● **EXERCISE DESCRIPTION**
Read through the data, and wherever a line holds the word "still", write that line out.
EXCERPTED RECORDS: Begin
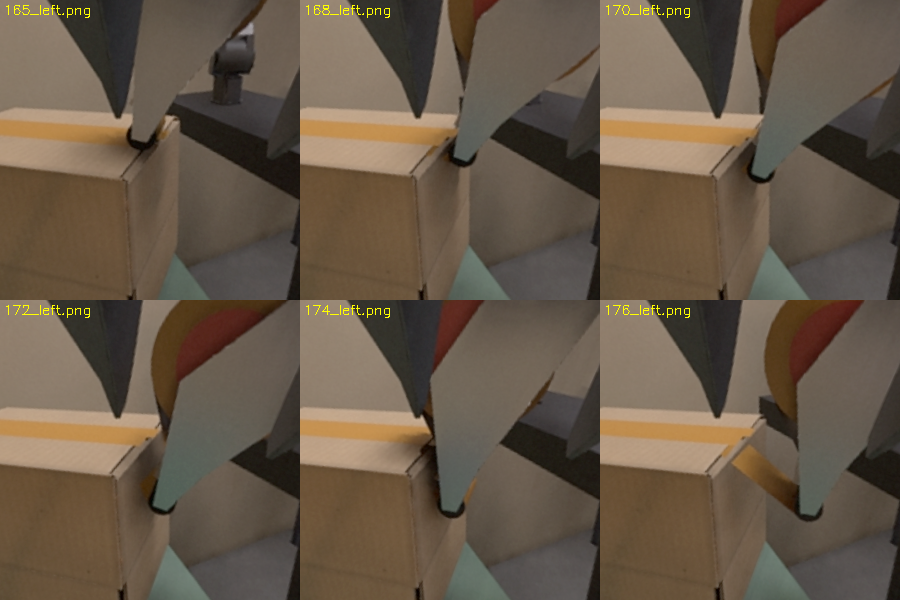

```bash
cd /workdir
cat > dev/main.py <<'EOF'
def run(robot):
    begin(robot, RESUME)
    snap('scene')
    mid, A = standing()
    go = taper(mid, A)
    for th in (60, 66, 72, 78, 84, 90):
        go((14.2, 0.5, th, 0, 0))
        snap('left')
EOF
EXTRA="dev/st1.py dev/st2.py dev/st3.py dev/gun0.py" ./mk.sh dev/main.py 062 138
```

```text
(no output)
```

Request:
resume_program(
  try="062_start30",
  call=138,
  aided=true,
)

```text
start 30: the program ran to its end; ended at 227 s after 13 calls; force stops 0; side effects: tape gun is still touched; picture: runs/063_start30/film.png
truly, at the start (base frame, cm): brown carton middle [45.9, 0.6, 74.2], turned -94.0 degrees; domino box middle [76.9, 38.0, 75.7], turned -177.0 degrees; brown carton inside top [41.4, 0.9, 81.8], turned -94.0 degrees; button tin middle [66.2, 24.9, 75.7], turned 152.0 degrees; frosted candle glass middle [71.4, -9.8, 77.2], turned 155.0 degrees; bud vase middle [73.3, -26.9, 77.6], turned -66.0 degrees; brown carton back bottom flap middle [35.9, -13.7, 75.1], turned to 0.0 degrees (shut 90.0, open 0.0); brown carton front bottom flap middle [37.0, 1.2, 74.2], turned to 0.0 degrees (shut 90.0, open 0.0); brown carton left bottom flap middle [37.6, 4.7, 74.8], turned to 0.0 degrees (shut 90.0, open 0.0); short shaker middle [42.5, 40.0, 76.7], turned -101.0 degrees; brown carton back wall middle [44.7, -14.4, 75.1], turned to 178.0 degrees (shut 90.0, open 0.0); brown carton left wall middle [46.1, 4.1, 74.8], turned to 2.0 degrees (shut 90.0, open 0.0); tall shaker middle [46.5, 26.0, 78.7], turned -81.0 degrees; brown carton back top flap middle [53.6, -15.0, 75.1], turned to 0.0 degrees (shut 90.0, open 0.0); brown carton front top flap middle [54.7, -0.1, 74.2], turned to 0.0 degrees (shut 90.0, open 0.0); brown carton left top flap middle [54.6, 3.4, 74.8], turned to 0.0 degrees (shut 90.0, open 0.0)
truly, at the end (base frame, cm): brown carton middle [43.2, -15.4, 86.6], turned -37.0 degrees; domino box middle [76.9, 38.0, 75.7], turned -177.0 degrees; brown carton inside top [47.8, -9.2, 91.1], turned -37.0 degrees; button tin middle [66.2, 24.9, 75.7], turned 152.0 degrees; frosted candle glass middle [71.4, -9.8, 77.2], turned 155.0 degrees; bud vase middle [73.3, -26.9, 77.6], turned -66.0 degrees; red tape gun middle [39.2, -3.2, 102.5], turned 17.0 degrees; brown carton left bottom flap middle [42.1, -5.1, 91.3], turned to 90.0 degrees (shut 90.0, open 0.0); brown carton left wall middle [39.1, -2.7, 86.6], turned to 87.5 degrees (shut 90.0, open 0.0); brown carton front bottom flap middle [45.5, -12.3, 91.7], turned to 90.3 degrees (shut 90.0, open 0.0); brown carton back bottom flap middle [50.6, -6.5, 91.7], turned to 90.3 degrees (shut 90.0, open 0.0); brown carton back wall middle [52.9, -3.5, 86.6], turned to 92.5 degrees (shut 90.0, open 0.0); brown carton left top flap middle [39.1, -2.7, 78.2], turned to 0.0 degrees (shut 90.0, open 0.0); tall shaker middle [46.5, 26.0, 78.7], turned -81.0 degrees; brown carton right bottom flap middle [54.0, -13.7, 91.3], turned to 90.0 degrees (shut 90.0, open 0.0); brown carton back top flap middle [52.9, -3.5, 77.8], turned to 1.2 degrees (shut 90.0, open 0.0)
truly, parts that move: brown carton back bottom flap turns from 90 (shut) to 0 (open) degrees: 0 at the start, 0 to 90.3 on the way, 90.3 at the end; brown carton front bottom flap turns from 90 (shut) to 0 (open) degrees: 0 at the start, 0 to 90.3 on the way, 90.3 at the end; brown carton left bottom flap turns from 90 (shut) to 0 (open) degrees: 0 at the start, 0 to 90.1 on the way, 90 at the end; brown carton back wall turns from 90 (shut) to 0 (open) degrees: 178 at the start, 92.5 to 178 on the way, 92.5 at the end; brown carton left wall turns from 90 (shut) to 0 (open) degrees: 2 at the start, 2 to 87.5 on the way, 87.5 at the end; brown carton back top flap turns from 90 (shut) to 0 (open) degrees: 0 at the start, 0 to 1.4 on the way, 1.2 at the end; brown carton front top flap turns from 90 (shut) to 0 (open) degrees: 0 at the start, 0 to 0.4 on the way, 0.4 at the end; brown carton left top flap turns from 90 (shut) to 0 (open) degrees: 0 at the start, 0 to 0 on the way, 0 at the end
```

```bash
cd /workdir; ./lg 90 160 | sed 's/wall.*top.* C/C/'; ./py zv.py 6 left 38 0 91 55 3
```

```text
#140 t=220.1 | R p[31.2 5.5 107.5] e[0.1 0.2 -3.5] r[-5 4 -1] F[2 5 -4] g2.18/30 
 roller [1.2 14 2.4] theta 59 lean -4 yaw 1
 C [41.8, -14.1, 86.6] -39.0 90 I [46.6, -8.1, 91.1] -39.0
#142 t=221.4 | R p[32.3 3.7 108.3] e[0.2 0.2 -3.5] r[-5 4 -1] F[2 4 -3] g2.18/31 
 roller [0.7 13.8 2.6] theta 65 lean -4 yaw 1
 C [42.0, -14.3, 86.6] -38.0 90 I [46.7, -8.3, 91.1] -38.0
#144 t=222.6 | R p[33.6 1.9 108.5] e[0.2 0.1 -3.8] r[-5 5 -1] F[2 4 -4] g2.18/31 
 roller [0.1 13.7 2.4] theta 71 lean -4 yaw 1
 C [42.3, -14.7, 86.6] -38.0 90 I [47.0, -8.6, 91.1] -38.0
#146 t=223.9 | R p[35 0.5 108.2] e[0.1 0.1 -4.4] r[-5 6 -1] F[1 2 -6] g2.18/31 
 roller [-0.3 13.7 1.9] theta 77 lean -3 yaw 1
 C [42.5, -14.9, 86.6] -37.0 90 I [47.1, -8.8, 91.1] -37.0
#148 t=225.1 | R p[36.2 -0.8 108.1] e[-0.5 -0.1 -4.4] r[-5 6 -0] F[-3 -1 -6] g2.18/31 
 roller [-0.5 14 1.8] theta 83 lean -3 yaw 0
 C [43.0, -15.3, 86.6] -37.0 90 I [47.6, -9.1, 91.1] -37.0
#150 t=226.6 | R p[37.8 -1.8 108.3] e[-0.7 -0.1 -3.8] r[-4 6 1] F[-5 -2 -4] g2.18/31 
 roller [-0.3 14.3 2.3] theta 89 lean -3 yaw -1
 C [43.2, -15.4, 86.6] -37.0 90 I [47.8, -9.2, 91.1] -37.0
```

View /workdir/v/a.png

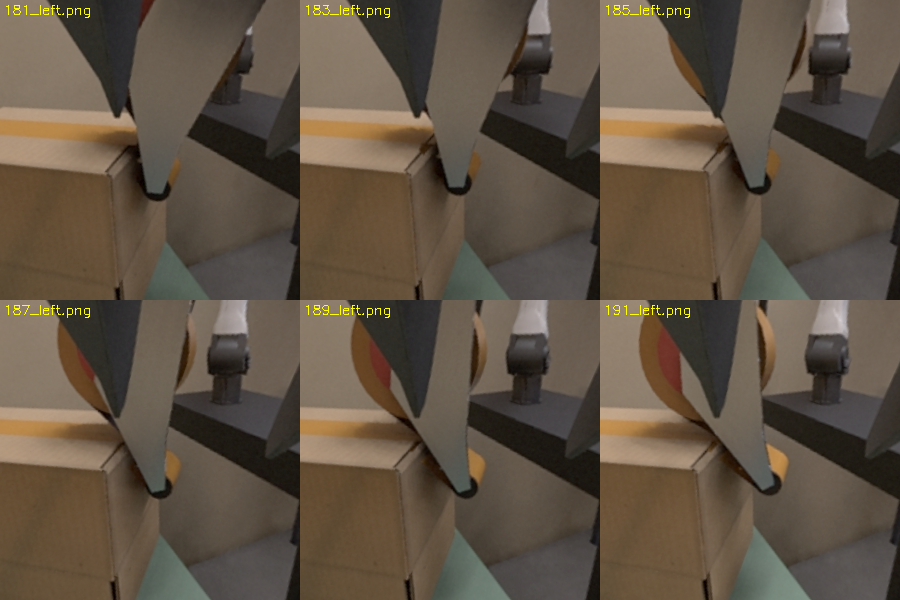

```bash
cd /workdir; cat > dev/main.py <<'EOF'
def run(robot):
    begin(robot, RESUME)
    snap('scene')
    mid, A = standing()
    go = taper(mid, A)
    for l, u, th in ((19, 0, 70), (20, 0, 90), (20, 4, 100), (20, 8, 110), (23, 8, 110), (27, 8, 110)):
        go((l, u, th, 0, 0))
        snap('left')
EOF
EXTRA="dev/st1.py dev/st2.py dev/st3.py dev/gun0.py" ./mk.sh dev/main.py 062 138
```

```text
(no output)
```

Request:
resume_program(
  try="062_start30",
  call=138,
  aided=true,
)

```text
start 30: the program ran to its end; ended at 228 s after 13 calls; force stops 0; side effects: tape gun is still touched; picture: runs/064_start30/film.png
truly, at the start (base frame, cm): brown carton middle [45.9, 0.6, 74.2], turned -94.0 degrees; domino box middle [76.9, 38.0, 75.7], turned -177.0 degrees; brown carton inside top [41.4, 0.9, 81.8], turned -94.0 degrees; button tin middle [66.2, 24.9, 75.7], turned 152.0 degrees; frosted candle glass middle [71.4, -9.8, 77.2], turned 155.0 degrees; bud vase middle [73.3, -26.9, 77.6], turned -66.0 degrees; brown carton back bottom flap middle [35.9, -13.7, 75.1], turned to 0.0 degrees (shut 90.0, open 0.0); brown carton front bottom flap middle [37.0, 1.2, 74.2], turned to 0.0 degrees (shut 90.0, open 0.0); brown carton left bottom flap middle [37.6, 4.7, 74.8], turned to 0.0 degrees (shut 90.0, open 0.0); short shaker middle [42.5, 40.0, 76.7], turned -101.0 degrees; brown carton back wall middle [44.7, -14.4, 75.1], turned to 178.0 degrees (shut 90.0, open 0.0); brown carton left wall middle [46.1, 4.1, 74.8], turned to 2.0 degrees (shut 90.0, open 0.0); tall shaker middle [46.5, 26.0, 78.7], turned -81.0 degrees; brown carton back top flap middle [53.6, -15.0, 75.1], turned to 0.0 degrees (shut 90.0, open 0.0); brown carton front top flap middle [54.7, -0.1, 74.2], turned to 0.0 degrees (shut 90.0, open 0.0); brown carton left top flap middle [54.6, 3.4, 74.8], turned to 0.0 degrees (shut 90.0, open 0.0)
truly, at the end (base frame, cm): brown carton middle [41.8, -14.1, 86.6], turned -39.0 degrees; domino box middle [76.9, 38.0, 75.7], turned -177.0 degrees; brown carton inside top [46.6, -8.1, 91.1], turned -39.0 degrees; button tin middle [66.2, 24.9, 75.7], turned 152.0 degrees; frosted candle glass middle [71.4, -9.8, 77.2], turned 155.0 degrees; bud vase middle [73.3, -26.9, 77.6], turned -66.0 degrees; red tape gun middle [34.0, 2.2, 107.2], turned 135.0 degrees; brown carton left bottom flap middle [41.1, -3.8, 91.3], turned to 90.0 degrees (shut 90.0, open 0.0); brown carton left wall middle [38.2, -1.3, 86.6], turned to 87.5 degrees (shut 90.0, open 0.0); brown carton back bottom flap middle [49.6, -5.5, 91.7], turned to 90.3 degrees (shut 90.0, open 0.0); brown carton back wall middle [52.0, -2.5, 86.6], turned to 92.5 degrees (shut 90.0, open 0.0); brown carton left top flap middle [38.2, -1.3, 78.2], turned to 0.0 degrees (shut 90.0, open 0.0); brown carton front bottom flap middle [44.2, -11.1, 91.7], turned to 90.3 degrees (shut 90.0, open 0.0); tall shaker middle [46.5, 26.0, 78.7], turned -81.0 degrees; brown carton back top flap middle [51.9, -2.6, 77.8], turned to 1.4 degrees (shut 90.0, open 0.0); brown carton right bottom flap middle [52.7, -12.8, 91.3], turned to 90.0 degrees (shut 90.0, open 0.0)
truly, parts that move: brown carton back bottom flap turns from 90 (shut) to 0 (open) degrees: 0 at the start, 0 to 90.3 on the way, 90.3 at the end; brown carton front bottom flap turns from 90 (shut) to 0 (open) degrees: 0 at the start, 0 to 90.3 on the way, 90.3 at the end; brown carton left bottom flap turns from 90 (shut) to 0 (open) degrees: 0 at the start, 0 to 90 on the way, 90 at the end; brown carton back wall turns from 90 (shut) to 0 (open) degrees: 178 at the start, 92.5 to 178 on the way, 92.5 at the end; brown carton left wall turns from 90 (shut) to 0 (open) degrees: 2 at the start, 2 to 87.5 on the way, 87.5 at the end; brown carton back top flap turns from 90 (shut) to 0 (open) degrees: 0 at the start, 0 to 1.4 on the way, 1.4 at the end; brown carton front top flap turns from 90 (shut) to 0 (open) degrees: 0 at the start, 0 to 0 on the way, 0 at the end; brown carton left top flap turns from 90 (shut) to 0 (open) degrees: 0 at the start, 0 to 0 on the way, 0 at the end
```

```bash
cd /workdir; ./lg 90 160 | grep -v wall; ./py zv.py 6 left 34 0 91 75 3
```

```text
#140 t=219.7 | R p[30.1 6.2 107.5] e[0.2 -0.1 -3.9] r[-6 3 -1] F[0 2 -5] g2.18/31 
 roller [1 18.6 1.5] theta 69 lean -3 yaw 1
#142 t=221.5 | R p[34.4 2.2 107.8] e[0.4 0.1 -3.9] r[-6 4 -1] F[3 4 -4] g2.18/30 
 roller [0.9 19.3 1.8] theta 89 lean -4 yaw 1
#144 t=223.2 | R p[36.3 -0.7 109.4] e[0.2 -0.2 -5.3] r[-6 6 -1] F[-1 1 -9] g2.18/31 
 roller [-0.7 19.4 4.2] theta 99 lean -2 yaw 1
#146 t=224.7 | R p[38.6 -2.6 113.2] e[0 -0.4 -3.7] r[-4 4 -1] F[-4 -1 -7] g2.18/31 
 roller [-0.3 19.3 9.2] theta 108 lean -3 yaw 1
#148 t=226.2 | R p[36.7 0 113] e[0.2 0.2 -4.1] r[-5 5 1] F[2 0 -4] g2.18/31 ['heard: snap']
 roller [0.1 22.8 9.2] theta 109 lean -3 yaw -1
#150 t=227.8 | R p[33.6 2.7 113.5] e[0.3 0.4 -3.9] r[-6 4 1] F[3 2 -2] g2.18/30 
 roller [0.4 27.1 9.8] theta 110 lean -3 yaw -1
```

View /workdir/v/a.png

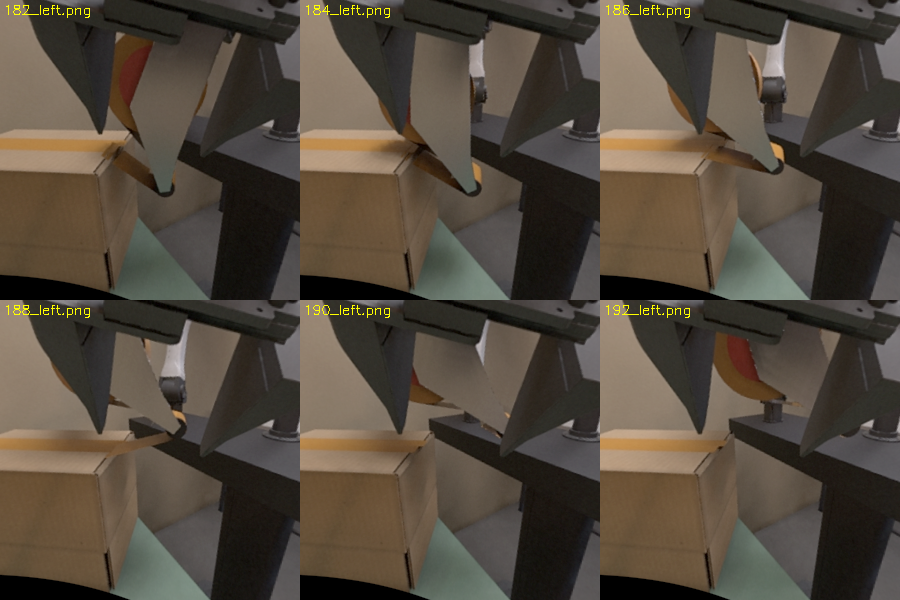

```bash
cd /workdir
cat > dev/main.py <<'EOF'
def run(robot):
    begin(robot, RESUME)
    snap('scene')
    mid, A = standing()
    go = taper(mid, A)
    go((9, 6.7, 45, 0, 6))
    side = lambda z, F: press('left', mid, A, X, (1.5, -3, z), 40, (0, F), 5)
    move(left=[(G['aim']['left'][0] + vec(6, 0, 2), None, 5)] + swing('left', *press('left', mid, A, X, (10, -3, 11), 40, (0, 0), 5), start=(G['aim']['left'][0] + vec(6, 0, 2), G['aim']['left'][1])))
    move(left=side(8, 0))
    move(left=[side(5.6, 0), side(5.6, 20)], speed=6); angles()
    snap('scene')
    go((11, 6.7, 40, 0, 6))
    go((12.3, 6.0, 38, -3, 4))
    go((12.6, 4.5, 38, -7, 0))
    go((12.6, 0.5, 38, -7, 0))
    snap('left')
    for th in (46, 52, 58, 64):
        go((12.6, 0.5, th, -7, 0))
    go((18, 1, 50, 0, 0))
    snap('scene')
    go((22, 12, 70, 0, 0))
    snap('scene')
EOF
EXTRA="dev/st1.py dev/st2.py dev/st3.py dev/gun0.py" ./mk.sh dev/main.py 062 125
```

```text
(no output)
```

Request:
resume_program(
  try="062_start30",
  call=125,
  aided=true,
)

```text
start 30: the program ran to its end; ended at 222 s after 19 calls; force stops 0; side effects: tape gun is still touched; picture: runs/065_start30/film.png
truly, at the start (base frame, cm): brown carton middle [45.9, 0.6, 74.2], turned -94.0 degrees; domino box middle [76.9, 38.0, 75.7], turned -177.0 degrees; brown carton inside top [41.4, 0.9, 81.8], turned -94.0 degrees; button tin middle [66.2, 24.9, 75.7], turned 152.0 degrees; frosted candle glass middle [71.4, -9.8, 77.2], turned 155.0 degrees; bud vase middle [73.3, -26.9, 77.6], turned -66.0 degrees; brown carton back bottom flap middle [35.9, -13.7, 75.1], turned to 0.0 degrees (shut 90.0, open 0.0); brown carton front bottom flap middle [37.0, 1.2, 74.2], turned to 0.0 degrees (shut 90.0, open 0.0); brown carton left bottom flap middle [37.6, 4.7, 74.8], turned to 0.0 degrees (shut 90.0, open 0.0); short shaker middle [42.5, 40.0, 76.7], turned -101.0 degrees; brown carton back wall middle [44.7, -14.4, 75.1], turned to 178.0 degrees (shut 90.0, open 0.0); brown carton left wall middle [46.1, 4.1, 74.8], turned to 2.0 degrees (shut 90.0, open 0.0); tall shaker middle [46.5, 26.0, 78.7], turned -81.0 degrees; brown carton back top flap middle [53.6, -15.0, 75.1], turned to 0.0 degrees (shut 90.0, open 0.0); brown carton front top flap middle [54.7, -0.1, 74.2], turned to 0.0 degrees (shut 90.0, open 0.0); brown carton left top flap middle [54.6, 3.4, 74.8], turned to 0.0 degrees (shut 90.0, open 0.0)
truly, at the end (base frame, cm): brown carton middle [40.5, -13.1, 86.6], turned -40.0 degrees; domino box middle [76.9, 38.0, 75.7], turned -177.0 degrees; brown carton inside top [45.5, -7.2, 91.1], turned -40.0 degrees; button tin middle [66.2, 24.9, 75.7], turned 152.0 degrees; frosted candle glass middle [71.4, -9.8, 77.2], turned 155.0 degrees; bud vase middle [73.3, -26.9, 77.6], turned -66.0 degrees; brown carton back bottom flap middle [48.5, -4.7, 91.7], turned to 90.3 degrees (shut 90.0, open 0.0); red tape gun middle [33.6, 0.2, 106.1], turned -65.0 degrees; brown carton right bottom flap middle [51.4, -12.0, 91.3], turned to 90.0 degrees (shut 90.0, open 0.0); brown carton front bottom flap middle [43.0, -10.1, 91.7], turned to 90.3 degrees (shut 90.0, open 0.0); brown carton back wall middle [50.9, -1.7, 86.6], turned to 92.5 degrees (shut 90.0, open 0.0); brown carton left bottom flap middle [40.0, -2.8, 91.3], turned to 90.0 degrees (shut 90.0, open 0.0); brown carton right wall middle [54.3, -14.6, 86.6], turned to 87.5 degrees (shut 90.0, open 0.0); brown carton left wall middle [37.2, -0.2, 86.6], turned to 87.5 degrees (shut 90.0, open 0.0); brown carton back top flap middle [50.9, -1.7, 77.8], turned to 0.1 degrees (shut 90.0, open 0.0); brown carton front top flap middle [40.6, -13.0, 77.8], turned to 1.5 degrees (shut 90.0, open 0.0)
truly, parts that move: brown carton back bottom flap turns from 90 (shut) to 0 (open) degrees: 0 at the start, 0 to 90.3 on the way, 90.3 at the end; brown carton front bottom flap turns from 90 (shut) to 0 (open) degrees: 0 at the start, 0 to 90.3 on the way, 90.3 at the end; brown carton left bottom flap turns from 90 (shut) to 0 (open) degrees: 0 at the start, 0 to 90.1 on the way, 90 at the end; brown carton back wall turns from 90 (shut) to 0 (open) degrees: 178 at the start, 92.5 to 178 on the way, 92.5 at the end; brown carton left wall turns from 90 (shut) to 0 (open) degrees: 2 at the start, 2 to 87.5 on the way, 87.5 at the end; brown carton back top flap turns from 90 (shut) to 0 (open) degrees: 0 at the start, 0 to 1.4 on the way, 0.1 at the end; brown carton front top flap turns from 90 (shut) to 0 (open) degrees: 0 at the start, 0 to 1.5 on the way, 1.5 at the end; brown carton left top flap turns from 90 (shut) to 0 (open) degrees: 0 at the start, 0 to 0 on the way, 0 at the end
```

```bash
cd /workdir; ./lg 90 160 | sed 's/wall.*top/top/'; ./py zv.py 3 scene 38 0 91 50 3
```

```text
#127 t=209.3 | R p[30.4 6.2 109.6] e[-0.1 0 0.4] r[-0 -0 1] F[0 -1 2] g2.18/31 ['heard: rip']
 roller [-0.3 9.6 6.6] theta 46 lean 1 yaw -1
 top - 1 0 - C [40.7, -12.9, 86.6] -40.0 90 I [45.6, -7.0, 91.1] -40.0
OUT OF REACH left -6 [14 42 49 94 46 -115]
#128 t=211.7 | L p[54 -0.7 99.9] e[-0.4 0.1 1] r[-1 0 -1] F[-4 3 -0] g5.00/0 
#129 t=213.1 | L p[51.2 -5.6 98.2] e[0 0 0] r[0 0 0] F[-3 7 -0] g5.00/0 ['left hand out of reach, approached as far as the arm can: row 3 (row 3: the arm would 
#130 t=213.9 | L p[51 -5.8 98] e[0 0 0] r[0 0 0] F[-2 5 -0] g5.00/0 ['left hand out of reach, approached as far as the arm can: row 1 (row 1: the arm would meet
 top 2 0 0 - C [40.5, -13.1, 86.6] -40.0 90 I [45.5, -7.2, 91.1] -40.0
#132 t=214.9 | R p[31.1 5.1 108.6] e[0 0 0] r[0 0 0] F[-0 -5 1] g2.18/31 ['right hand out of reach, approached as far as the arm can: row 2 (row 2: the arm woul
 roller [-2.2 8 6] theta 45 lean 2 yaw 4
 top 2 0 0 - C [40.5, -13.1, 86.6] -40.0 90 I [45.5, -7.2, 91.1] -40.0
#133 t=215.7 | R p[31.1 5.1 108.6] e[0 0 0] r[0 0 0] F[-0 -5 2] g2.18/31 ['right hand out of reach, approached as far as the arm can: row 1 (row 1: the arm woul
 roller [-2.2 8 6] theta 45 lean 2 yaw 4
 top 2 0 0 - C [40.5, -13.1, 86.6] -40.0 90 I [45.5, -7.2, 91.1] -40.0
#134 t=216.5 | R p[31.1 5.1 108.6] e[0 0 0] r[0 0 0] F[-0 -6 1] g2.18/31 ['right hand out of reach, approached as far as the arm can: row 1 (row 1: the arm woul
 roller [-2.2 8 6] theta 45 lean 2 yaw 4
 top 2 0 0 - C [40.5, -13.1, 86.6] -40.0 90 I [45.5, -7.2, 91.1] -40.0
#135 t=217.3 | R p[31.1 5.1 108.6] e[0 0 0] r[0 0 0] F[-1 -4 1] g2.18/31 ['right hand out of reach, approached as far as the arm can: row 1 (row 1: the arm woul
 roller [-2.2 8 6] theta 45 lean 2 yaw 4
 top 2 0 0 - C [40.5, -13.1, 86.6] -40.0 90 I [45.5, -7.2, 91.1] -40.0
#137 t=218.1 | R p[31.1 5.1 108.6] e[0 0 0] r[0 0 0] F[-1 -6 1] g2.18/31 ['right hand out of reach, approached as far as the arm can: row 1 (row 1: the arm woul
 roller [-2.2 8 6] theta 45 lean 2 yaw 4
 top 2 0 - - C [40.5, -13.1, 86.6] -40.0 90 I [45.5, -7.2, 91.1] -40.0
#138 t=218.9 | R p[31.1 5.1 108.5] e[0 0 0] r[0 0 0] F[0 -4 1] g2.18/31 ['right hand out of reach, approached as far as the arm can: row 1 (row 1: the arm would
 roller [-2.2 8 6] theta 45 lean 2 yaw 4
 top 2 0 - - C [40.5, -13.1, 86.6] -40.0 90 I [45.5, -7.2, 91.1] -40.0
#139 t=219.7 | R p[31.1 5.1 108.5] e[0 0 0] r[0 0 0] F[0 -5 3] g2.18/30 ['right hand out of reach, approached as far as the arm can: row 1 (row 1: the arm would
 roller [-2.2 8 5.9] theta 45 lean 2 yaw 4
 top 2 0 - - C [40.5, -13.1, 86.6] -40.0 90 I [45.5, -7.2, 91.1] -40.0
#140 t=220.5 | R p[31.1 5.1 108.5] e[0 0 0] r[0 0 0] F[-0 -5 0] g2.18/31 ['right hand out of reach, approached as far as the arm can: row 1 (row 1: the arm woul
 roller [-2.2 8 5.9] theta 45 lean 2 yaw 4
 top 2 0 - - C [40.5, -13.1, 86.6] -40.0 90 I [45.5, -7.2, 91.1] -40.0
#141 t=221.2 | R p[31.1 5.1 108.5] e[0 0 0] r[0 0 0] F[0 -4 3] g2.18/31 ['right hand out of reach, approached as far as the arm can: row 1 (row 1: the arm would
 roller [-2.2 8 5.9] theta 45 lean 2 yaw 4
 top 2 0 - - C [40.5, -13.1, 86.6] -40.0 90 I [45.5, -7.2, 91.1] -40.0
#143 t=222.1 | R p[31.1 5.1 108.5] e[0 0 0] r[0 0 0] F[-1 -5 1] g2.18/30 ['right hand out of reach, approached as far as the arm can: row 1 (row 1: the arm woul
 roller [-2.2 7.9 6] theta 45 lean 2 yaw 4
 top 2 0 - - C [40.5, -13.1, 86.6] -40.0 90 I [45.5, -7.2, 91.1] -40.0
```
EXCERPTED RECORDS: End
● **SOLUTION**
start 30: the program ran to its end; ended at 227 s after 13 calls; force stops 0; side effects: tape gun is still touched; picture: runs/063_start30/film.png
start 30: the program ran to its end; ended at 228 s after 13 calls; force stops 0; side effects: tape gun is still touched; picture: runs/064_start30/film.png
start 30: the program ran to its end; ended at 222 s after 19 calls; force stops 0; side effects: tape gun is still touched; picture: runs/065_start30/film.png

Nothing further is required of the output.